The Spanish laid their grid on top of that of the Inca. This north-south/east-west street system persists to the present day in the historic center of the city. The major north-south Inca royal road is today called both Calle Garciá Moreno and La Calle de las Siete Cruces. The crosses of seven Catholic churches rise from what were prominent Inca royal sites. The presidential palace, the main cathedral, and Plaza Grande are also located along Garciá Moreno/Siete Cruces and attract political demonstrations, concerts, and various civic activities. At midday, the streets of the old town fill with children in school uniforms, bureaucrats and businessmen in suits, shoe shine boys, tourists, policemen, pickpockets, and Indian women selling tangerines, avocadoes, and pears.


Historic center of Quito, Ecuador. Photo by Fritz Steiner.

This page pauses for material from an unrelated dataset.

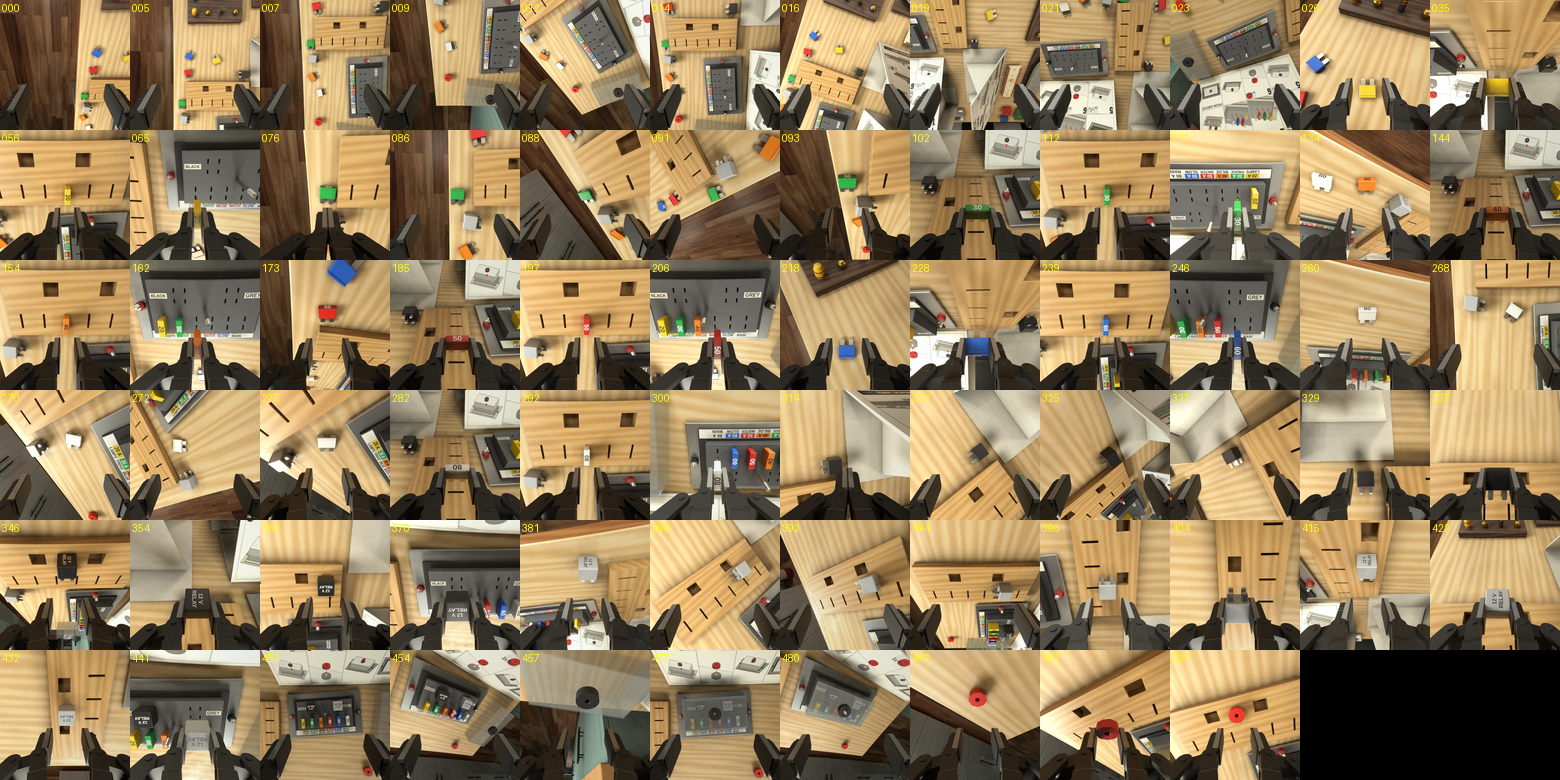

Garciá Moreno/Siete Cruces points toward the volcanic hill El Panecillo with the 45-meter/148-foot-tall statue La Virgin de Quito on top. One’s eyes burn from the pollution caused by cars, trucks, and buses. In the late 20th century, poorly designed, modern buildings were inserted into the urban fabric with no regard to scale, materials, or context. Several, once grand houses of the elite have been restored as banks and hotels, but others appear to be in various stages of abandonment or disrepair. Its 1978 UNESCO World Heritage status has not protected this historic and beautiful district from the ravishing consequences of time.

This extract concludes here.